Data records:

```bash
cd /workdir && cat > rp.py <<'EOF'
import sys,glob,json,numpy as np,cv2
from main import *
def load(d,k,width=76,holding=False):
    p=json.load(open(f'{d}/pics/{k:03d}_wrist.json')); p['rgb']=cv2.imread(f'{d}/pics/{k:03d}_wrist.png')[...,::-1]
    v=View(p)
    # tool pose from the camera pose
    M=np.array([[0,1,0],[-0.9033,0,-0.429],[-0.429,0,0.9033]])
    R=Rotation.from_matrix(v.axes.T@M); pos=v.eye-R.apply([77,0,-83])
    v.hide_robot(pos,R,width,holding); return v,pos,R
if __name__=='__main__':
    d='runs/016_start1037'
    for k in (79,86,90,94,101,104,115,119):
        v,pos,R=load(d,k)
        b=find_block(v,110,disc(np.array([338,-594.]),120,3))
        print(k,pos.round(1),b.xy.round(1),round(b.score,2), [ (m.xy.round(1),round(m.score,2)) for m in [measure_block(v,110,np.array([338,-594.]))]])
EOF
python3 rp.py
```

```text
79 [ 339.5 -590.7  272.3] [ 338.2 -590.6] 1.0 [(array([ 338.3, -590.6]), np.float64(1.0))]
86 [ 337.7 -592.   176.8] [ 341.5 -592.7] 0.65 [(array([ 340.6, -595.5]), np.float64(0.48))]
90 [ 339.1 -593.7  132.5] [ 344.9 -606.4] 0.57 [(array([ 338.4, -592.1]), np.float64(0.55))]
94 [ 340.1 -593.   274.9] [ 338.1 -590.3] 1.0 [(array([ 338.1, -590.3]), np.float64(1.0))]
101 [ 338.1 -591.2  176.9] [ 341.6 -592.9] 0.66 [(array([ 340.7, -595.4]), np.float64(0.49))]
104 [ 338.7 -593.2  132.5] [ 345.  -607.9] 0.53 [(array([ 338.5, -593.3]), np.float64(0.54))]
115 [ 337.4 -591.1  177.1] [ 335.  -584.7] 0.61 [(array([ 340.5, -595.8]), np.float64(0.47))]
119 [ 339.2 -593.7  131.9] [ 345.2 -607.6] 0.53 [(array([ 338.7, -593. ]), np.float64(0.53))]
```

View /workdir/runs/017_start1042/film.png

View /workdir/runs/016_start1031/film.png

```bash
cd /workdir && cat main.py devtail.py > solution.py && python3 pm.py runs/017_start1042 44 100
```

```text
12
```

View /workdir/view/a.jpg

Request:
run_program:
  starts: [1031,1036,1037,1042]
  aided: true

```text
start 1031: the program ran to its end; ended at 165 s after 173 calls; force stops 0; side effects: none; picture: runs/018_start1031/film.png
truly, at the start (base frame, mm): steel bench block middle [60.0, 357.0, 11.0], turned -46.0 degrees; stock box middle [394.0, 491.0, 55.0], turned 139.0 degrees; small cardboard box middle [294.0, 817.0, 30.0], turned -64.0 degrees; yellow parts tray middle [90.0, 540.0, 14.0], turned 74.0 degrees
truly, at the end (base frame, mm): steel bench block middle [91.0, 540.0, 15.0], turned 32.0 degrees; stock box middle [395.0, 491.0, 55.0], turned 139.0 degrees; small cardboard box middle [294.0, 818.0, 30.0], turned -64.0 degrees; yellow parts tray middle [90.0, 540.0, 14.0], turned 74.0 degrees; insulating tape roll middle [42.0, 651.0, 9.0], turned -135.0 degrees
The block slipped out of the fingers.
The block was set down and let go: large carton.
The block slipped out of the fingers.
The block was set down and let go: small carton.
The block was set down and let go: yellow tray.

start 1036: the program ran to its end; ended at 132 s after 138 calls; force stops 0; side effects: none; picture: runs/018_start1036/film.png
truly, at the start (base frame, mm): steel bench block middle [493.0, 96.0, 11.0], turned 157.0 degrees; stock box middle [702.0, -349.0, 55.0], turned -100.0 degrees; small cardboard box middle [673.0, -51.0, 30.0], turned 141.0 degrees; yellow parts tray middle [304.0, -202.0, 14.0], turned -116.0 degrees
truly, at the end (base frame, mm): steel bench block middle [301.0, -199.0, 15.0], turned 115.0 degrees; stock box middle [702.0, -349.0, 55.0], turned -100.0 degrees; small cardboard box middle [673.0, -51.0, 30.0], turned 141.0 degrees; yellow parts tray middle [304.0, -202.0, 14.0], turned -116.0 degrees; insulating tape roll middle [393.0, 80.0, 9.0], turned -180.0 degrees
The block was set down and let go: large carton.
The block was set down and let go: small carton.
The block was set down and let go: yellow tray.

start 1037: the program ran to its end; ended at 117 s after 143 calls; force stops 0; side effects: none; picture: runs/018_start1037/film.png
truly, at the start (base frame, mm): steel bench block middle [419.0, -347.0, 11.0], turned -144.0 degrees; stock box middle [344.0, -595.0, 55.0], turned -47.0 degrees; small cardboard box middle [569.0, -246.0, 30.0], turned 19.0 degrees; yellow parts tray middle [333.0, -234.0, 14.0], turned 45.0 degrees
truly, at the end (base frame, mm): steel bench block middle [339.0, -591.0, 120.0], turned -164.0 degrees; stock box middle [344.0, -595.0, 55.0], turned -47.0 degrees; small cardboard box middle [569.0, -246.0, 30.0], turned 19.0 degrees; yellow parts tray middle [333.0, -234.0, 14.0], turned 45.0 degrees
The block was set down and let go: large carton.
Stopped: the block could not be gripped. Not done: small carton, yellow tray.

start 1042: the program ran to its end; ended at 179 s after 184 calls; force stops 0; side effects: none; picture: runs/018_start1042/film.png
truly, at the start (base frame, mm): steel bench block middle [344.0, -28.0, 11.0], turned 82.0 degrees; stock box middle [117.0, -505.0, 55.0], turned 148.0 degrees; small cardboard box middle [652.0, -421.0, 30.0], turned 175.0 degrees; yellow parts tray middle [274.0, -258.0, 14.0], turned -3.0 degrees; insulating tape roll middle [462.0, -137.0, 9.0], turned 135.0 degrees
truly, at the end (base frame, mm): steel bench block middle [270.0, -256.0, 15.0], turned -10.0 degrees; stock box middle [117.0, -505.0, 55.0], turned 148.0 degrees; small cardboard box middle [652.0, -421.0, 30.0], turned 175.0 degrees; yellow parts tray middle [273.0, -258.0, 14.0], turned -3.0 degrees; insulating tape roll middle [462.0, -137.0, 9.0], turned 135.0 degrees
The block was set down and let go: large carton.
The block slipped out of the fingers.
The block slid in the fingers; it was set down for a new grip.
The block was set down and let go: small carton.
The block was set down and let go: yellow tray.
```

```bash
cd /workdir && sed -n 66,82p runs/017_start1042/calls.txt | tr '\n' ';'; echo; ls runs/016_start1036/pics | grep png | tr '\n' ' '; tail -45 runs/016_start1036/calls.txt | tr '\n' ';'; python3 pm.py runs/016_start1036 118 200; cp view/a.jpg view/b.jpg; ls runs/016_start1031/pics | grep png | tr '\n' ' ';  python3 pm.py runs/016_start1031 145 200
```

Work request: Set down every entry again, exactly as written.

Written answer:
```bash
cd /workdir && cat > rp.py <<'EOF'
import sys,glob,json,numpy as np,cv2
from main import *
def load(d,k,width=76,holding=False):
    p=json.load(open(f'{d}/pics/{k:03d}_wrist.json')); p['rgb']=cv2.imread(f'{d}/pics/{k:03d}_wrist.png')[...,::-1]
    v=View(p)
    # tool pose from the camera pose
    M=np.array([[0,1,0],[-0.9033,0,-0.429],[-0.429,0,0.9033]])
    R=Rotation.from_matrix(v.axes.T@M); pos=v.eye-R.apply([77,0,-83])
    v.hide_robot(pos,R,width,holding); return v,pos,R
if __name__=='__main__':
    d='runs/016_start1037'
    for k in (79,86,90,94,101,104,115,119):
        v,pos,R=load(d,k)
        b=find_block(v,110,disc(np.array([338,-594.]),120,3))
        print(k,pos.round(1),b.xy.round(1),round(b.score,2), [ (m.xy.round(1),round(m.score,2)) for m in [measure_block(v,110,np.array([338,-594.]))]])
EOF
python3 rp.py
```

```text
79 [ 339.5 -590.7  272.3] [ 338.2 -590.6] 1.0 [(array([ 338.3, -590.6]), np.float64(1.0))]
86 [ 337.7 -592.   176.8] [ 341.5 -592.7] 0.65 [(array([ 340.6, -595.5]), np.float64(0.48))]
90 [ 339.1 -593.7  132.5] [ 344.9 -606.4] 0.57 [(array([ 338.4, -592.1]), np.float64(0.55))]
94 [ 340.1 -593.   274.9] [ 338.1 -590.3] 1.0 [(array([ 338.1, -590.3]), np.float64(1.0))]
101 [ 338.1 -591.2  176.9] [ 341.6 -592.9] 0.66 [(array([ 340.7, -595.4]), np.float64(0.49))]
104 [ 338.7 -593.2  132.5] [ 345.  -607.9] 0.53 [(array([ 338.5, -593.3]), np.float64(0.54))]
115 [ 337.4 -591.1  177.1] [ 335.  -584.7] 0.61 [(array([ 340.5, -595.8]), np.float64(0.47))]
119 [ 339.2 -593.7  131.9] [ 345.2 -607.6] 0.53 [(array([ 338.7, -593. ]), np.float64(0.53))]
```

View /workdir/runs/017_start1042/film.png

View /workdir/runs/016_start1031/film.png

```bash
cd /workdir && cat main.py devtail.py > solution.py && python3 pm.py runs/017_start1042 44 100
```

```text
12
```

View /workdir/view/a.jpg

Request:
run_program:
  starts: [1031,1036,1037,1042]
  aided: true

```text
start 1031: the program ran to its end; ended at 165 s after 173 calls; force stops 0; side effects: none; picture: runs/018_start1031/film.png
truly, at the start (base frame, mm): steel bench block middle [60.0, 357.0, 11.0], turned -46.0 degrees; stock box middle [394.0, 491.0, 55.0], turned 139.0 degrees; small cardboard box middle [294.0, 817.0, 30.0], turned -64.0 degrees; yellow parts tray middle [90.0, 540.0, 14.0], turned 74.0 degrees
truly, at the end (base frame, mm): steel bench block middle [91.0, 540.0, 15.0], turned 32.0 degrees; stock box middle [395.0, 491.0, 55.0], turned 139.0 degrees; small cardboard box middle [294.0, 818.0, 30.0], turned -64.0 degrees; yellow parts tray middle [90.0, 540.0, 14.0], turned 74.0 degrees; insulating tape roll middle [42.0, 651.0, 9.0], turned -135.0 degrees
The block slipped out of the fingers.
The block was set down and let go: large carton.
The block slipped out of the fingers.
The block was set down and let go: small carton.
The block was set down and let go: yellow tray.

start 1036: the program ran to its end; ended at 132 s after 138 calls; force stops 0; side effects: none; picture: runs/018_start1036/film.png
truly, at the start (base frame, mm): steel bench block middle [493.0, 96.0, 11.0], turned 157.0 degrees; stock box middle [702.0, -349.0, 55.0], turned -100.0 degrees; small cardboard box middle [673.0, -51.0, 30.0], turned 141.0 degrees; yellow parts tray middle [304.0, -202.0, 14.0], turned -116.0 degrees
truly, at the end (base frame, mm): steel bench block middle [301.0, -199.0, 15.0], turned 115.0 degrees; stock box middle [702.0, -349.0, 55.0], turned -100.0 degrees; small cardboard box middle [673.0, -51.0, 30.0], turned 141.0 degrees; yellow parts tray middle [304.0, -202.0, 14.0], turned -116.0 degrees; insulating tape roll middle [393.0, 80.0, 9.0], turned -180.0 degrees
The block was set down and let go: large carton.
The block was set down and let go: small carton.
The block was set down and let go: yellow tray.

start 1037: the program ran to its end; ended at 117 s after 143 calls; force stops 0; side effects: none; picture: runs/018_start1037/film.png
truly, at the start (base frame, mm): steel bench block middle [419.0, -347.0, 11.0], turned -144.0 degrees; stock box middle [344.0, -595.0, 55.0], turned -47.0 degrees; small cardboard box middle [569.0, -246.0, 30.0], turned 19.0 degrees; yellow parts tray middle [333.0, -234.0, 14.0], turned 45.0 degrees
truly, at the end (base frame, mm): steel bench block middle [339.0, -591.0, 120.0], turned -164.0 degrees; stock box middle [344.0, -595.0, 55.0], turned -47.0 degrees; small cardboard box middle [569.0, -246.0, 30.0], turned 19.0 degrees; yellow parts tray middle [333.0, -234.0, 14.0], turned 45.0 degrees
The block was set down and let go: large carton.
Stopped: the block could not be gripped. Not done: small carton, yellow tray.

start 1042: the program ran to its end; ended at 179 s after 184 calls; force stops 0; side effects: none; picture: runs/018_start1042/film.png
truly, at the start (base frame, mm): steel bench block middle [344.0, -28.0, 11.0], turned 82.0 degrees; stock box middle [117.0, -505.0, 55.0], turned 148.0 degrees; small cardboard box middle [652.0, -421.0, 30.0], turned 175.0 degrees; yellow parts tray middle [274.0, -258.0, 14.0], turned -3.0 degrees; insulating tape roll middle [462.0, -137.0, 9.0], turned 135.0 degrees
truly, at the end (base frame, mm): steel bench block middle [270.0, -256.0, 15.0], turned -10.0 degrees; stock box middle [117.0, -505.0, 55.0], turned 148.0 degrees; small cardboard box middle [652.0, -421.0, 30.0], turned 175.0 degrees; yellow parts tray middle [273.0, -258.0, 14.0], turned -3.0 degrees; insulating tape roll middle [462.0, -137.0, 9.0], turned 135.0 degrees
The block was set down and let go: large carton.
The block slipped out of the fingers.
The block slid in the fingers; it was set down for a new grip.
The block was set down and let go: small carton.
The block was set down and let go: yellow tray.
```

```bash
cd /workdir && sed -n 66,82p runs/017_start1042/calls.txt | tr '\n' ';'; echo; ls runs/016_start1036/pics | grep png | tr '\n' ' '; tail -45 runs/016_start1036/calls.txt | tr '\n' ';'; python3 pm.py runs/016_start1036 118 200; cp view/a.jpg view/b.jpg; ls runs/016_start1031/pics | grep png | tr '\n' ' ';  python3 pm.py runs/016_start1031 145 200
```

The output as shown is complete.